Ilmuwan Kloning Pertama Raih Nobel Kesehatan 2012



Ilmuwan dari Inggris dan Jepang berbagi Nobel Kesehatan 2012 untuk penemuan mereka, yang menguak bahwa sel dewasa bisa diubah kembali menjadi sel induk (stem cell) mirip embrio, yang suatu hari nanti bisa digunakan untuk menumbuhkan kembali jaringan di otak, jantung, dan organ lain yang rusak.

John Gurdon (79) dari Gurdon Institute in Cambridge, Inggris dan Shinya Yamanaka (50) dari Kyoto University, Jepang menemukan cara untuk menciptakan jaringan yang bisa bertindak seperti sel embrio, tanpa harus mengumpulkan sel-sel itu dari embrio.

Keduanya berbagi hadiah senilai US$1,2 juta dari Komite Nobel. Untuk usaha keras Gurdon yang dimulai 50 tahun lalu dan diakhiri Yamanaka pada tahun 2006 lalu, dengan sebuah eksperimen yang mengubah bidang "kedokteran regeneratif" -- mencari cara untuk menyembuhkan penyakit dengan cara menumbuhkan jaringan yang sehat.



"Penemuan-penemuan luar biasa itu telah mengubah pandangan kita secara keseluruhan tentang pengembangan dan spesialisasi sel," demikian pengumuman Majelis Nobel di Stockholm.

Untuk diketahui, keseluruhan tubuh kita berawal dari sel induk, yang akhirnya berkembang menjadi jaringan seperti kulit, darah, syaraf, otot, dan tulang. Harapan terbesarnya, sel induk nantinya bisa ditumbuhkan untuk menggantikan jaringan yang rusak, misalnya kasus cedera tulang belakang pada penyakit Parkinson.

Sebelumnya, para ilmuwan berpikir, tak mungkin mengubah jaringan milik orang dewasa menjadi sel induk. Itu berarti, dulu, sel induk baru hanya bisa diciptakan dengan cara mengambilnya dari embrio, yang memicu penolakan etis, dan membuat penelitian soal ini dilarang di sejumlah negara.

Pada tahun 1962, Gurdon menjadi ilmuwan pertama yang berhasil mengkloning binatang. Membuat seekor kecebong sehat dari telur katak dengan DNA dari sel usus kecebong lain -- beberapa dekade sebelum ilmuwan lain membuat berita utama karena berhasil mengkloning mamalia pertama dari DNA dewasa, Dolly.

Lebih dari 40 tahun kemudian, Yamanaka memproduksi sel-sel induk tikus dari sel kulit tikus dewasa dengan memasukkan sejumlah kecil gen.

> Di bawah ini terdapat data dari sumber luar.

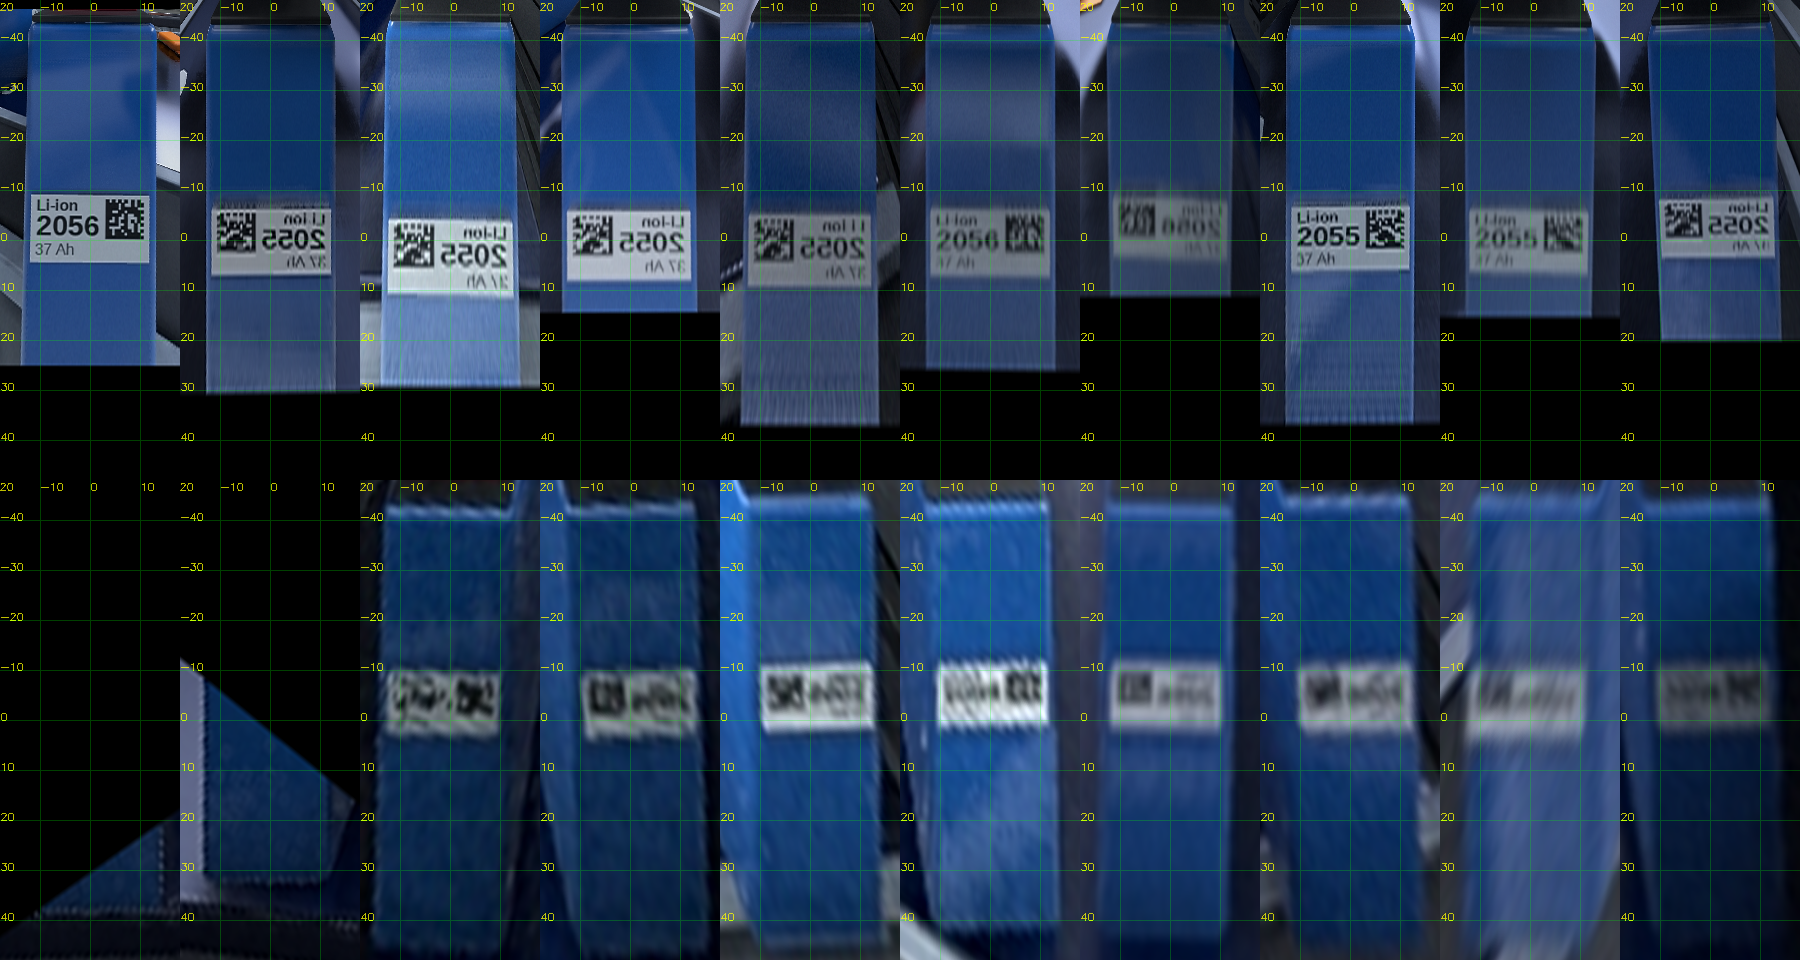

Temuan itu adalah sebuah terobosan, yang menunjukan perkembangan yang  terjadi dalam jaringan dewasa bisa saja terbalik, atau dengan kata lain, memungkinkan mengubah jaringan dewasa menjadi sel-sel yang berperilaku seperti embrio.

Sel induk yang dibuat dari jaringan dewasa dikenal sebagai induced pluripotency stem cellsatau sel iPS. Karena pasien mungkin suatu hari dapat diobati dengan sel induk dari jaringan mereka sendiri, peluang penolakan tubuh, lebih kecil.

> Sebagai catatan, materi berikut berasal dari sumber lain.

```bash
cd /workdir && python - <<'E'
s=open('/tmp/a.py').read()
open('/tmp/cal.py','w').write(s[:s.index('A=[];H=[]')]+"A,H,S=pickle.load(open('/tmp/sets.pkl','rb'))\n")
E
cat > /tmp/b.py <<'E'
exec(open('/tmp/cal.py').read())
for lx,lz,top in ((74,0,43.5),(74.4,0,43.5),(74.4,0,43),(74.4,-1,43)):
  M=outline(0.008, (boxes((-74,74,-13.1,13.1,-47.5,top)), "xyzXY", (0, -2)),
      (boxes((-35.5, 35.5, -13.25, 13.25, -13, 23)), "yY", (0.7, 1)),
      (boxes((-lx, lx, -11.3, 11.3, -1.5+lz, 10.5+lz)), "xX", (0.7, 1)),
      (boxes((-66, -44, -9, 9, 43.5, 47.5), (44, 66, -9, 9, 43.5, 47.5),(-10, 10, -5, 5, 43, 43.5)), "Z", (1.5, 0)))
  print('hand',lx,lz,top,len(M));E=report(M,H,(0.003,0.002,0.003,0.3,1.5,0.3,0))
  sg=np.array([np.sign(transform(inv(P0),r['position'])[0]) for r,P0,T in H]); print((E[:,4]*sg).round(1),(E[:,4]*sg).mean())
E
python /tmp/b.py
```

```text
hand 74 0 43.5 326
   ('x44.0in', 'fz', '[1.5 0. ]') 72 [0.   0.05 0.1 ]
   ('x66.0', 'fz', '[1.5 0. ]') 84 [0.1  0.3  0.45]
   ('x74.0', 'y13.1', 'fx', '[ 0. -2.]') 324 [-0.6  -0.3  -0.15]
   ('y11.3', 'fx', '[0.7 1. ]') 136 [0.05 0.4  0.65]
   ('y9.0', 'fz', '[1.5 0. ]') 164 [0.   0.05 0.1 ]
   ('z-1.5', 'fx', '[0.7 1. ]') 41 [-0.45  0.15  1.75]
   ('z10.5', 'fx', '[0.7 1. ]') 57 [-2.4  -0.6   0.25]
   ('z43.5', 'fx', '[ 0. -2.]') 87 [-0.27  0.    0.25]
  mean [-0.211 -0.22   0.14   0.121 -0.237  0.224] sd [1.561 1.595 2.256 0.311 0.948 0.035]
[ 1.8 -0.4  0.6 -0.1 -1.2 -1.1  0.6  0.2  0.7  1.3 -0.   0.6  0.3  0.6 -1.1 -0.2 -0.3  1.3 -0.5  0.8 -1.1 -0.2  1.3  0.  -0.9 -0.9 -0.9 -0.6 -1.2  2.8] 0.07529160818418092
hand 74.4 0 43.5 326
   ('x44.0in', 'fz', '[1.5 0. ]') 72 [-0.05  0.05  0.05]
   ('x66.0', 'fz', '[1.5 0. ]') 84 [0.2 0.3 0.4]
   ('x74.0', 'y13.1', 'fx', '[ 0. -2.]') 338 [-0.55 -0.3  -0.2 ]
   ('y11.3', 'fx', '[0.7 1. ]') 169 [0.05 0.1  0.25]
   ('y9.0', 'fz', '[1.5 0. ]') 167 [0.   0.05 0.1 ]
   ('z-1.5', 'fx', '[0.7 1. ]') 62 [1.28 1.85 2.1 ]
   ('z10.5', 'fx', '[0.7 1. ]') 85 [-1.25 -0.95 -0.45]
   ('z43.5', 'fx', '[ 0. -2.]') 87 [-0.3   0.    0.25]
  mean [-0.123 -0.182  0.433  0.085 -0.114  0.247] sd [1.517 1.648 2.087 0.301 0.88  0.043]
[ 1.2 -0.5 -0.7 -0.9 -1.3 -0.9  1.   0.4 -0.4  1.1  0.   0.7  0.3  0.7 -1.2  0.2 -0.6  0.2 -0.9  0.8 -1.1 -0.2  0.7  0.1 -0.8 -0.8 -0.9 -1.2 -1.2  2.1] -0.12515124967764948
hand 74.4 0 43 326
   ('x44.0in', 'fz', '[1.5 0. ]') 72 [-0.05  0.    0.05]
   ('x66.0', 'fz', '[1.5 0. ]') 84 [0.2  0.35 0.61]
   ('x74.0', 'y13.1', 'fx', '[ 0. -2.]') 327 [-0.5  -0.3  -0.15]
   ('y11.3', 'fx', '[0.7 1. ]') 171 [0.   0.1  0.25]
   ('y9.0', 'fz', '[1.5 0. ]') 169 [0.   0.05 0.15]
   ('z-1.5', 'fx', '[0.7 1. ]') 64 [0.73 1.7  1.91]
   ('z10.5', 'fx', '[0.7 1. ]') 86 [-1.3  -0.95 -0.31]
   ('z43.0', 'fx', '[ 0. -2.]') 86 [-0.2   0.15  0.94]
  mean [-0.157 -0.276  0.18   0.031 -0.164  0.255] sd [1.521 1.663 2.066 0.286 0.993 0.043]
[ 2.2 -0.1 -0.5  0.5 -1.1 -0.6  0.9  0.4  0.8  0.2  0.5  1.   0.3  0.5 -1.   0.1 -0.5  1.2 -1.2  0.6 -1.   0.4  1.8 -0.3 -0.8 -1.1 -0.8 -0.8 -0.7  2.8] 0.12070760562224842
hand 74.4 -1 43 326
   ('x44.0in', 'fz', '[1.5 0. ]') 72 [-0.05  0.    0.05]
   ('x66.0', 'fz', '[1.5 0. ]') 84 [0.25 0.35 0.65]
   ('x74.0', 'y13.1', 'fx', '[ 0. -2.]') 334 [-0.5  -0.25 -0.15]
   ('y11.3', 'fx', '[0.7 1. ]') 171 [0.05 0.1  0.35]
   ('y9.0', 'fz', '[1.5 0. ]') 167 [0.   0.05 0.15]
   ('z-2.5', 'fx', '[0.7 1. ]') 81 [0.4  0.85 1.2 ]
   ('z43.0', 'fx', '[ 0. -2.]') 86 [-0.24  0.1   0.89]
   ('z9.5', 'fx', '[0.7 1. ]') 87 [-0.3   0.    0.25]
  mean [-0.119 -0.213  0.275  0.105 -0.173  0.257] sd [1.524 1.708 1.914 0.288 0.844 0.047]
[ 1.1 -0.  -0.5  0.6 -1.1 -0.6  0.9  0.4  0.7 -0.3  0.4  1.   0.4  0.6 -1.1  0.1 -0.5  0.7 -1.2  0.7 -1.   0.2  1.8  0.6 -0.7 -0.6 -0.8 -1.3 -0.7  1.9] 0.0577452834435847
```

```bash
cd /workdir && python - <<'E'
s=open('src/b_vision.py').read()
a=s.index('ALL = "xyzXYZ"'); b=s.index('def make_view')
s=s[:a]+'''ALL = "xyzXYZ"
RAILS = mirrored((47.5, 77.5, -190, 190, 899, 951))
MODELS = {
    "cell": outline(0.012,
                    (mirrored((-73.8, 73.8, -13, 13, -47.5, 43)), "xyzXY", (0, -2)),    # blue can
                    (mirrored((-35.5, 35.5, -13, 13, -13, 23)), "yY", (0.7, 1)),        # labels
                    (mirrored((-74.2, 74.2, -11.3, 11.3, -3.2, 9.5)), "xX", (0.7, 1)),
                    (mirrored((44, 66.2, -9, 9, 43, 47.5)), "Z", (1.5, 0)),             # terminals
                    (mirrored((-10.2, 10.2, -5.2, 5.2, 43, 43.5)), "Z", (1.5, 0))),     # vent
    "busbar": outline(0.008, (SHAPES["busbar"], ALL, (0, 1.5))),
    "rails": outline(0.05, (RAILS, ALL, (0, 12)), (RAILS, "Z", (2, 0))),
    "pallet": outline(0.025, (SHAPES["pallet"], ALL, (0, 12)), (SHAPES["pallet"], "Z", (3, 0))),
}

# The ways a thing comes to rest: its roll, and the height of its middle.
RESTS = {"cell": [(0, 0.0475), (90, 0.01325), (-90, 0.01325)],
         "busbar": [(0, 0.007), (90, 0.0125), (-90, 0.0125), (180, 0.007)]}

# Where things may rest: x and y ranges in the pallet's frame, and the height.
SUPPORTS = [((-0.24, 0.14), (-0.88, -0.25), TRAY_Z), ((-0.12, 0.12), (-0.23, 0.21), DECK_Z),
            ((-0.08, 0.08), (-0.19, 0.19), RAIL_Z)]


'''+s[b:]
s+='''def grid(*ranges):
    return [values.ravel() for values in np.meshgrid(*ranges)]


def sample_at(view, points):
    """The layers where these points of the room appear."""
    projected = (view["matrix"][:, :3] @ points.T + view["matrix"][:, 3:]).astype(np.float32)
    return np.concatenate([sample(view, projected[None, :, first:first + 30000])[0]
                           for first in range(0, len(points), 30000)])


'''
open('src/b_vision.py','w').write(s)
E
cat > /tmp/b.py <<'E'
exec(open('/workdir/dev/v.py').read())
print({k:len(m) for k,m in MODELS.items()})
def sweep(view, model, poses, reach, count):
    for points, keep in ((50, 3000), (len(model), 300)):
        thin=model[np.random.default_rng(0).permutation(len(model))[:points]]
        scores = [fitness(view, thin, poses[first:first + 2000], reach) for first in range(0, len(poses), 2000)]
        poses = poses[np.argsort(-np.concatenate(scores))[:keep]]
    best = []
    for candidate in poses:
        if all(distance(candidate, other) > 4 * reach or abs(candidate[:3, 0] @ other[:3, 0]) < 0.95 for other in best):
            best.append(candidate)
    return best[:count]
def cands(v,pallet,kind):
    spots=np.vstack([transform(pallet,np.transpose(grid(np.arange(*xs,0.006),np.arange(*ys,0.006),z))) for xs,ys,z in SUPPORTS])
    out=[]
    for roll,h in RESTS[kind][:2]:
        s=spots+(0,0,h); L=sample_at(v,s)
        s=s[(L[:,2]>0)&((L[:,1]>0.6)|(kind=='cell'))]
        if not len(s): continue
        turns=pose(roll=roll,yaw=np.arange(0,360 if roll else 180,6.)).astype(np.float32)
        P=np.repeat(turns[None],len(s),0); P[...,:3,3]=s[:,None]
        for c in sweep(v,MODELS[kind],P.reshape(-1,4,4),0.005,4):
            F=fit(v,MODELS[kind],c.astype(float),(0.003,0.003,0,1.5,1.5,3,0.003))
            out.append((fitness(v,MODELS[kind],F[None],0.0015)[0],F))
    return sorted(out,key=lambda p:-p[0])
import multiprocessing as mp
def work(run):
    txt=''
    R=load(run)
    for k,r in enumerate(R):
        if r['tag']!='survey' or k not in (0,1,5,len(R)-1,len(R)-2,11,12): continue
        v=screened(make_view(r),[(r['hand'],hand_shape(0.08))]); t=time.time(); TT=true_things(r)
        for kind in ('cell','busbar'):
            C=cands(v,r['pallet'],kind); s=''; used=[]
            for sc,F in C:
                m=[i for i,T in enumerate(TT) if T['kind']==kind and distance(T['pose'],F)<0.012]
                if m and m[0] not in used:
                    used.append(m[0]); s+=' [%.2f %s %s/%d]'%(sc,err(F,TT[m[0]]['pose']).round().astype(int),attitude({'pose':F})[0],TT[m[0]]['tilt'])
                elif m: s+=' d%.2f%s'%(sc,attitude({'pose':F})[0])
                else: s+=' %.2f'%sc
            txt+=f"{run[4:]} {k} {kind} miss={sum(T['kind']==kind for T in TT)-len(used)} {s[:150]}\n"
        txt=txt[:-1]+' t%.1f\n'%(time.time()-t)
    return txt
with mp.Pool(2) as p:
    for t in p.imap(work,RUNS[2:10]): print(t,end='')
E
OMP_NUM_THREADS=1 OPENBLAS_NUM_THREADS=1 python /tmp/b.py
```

"Kami ingin dapat menemukan cara untuk mendapatkan jantung cadangan atau sel-sel otak dari sel kulit atau darah. Hal terpenting adalah bahwa sel-sel pengganti harus berasal dari individu yang sama, untuk menghindari penolakan tubuh," demikian ditulis dalam situs institut milik Gurdon.